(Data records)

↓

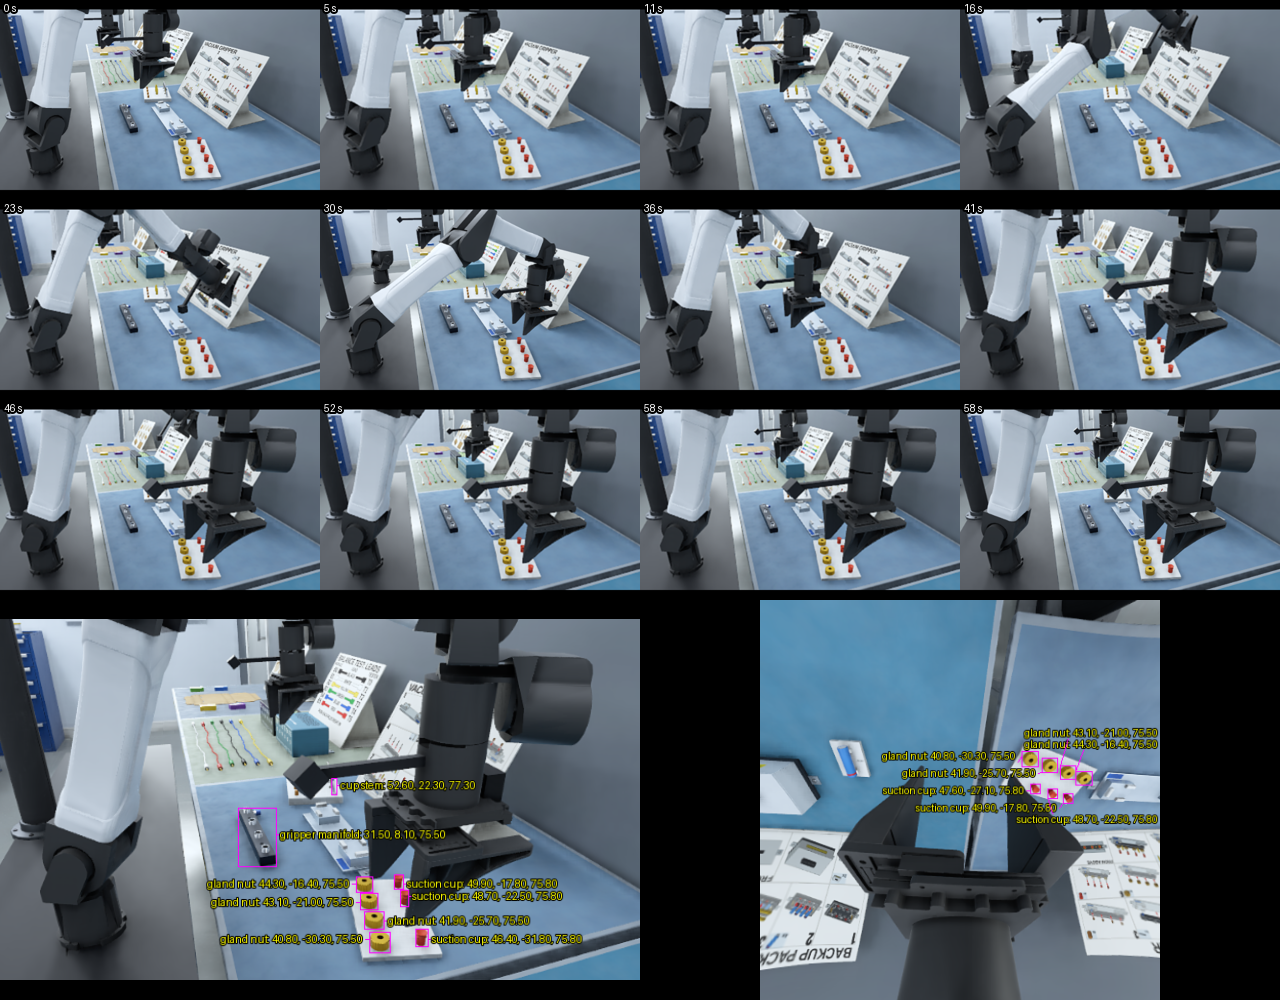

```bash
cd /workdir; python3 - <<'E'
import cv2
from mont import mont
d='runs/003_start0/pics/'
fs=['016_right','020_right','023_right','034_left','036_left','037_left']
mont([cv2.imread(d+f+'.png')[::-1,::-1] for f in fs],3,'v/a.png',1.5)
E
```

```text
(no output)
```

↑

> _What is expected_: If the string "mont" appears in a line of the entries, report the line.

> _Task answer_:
from mont import mont
mont([cv2.imread(d+f+'.png')[::-1,::-1] for f in fs],3,'v/a.png',1.5)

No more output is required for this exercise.